Do Video Foundation Models Understand Intuitive Physics? A Layerwise Probing Analysis

Problem
This work addresses the gap in understanding whether pretrained video foundation models (VFMs) encapsulate intuitive-physics knowledge in their representations. The authors conduct a layerwise probing analysis to evaluate this capability across different model families, specifically focusing on the frozen representations of these models. The study is particularly relevant as it is presented as a preprint, indicating that it has not yet undergone peer review.

Method
The authors employ frozen-feature probing techniques on two datasets: IntPhys2 and Minimal Video Pairs (MVP). They compare three distinct model architectures: V-JEPA (a predictive joint-embedding model), VideoMAE (a masked reconstruction model), and LTX-Video (a diffusion-based video generator). The probing analysis involves assessing how well these models can predict intuitive-physics information based on their frozen representations. The study emphasizes the importance of model architecture, layer depth, and the type of probing mechanism used. The authors do not disclose specific training compute details but focus on the comparative performance of the models across different layers.

Results
V-JEPA demonstrates the strongest performance across both benchmarks, particularly excelling with probes that account for temporal dynamics. In quantitative terms, V-JEPA outperforms VideoMAE and LTX-Video, which, while competitive, yield weaker results. Specifically, the performance drop when frame order is disrupted indicates a significant reliance on temporal information, especially in the MVP dataset.

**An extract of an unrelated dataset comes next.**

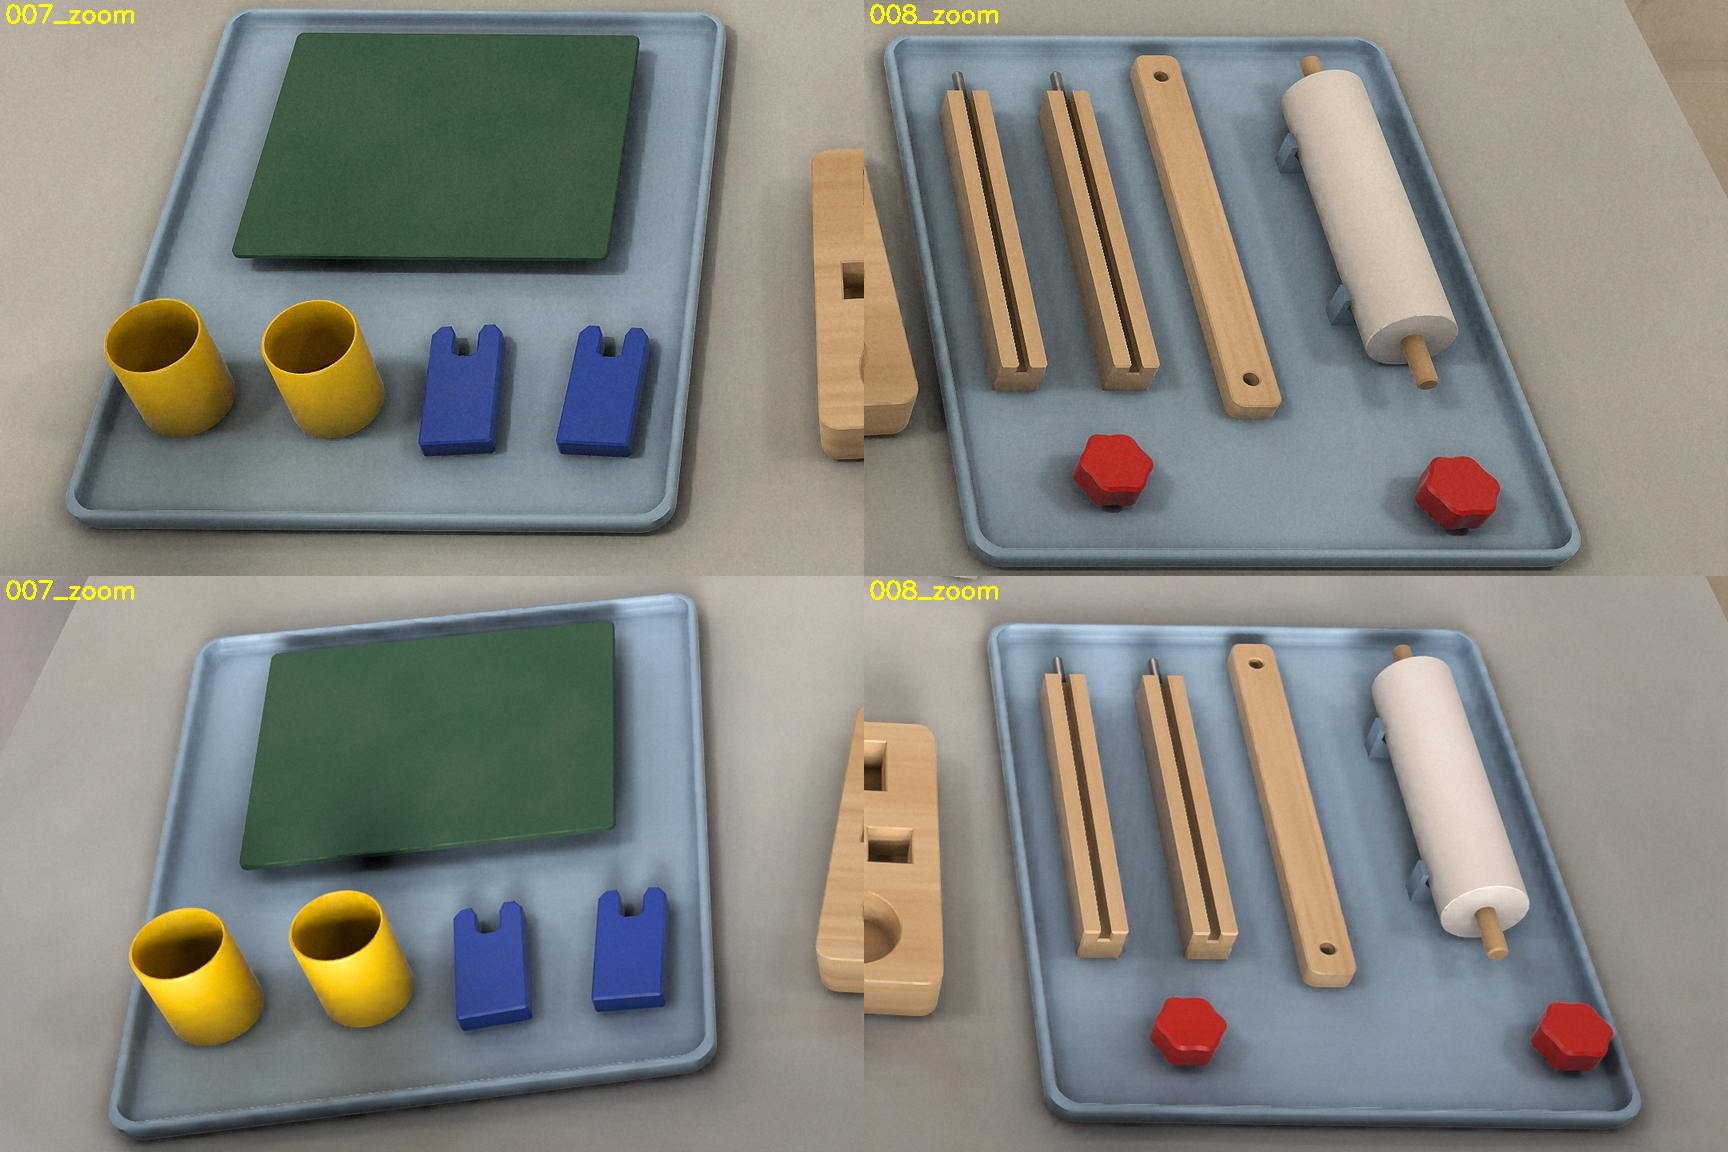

Layerwise analysis reveals that intuitive-physics information is least accessible in the early layers of the models, with a marked increase in accessibility at intermediate to late layers. This suggests a hierarchical encoding of intuitive-physics knowledge within the model architectures.

Limitations
The authors acknowledge that their findings are limited by the specific datasets used (IntPhys2 and MVP) and the probing methods employed. They do not explore the implications of model size or the potential effects of different pretraining datasets on the results. Additionally, the reliance on frozen representations may not fully capture the dynamic nature of intuitive-physics understanding, as fine-tuning could yield different insights. The study also does not address the generalizability of these findings to other video tasks or domains.

Why it matters
This research has significant implications for the development of video understanding systems, particularly in applications requiring an understanding of physical interactions. The findings suggest that intuitive-physics knowledge is reliably encoded in pretrained video representations, which could inform future model designs and training paradigms. Understanding how this knowledge is structured within model layers can guide researchers in optimizing architectures for specific tasks. This work contributes to the broader discourse on the interpretability of deep learning models in video analysis, as discussed in related literature, such as that available on arXiv.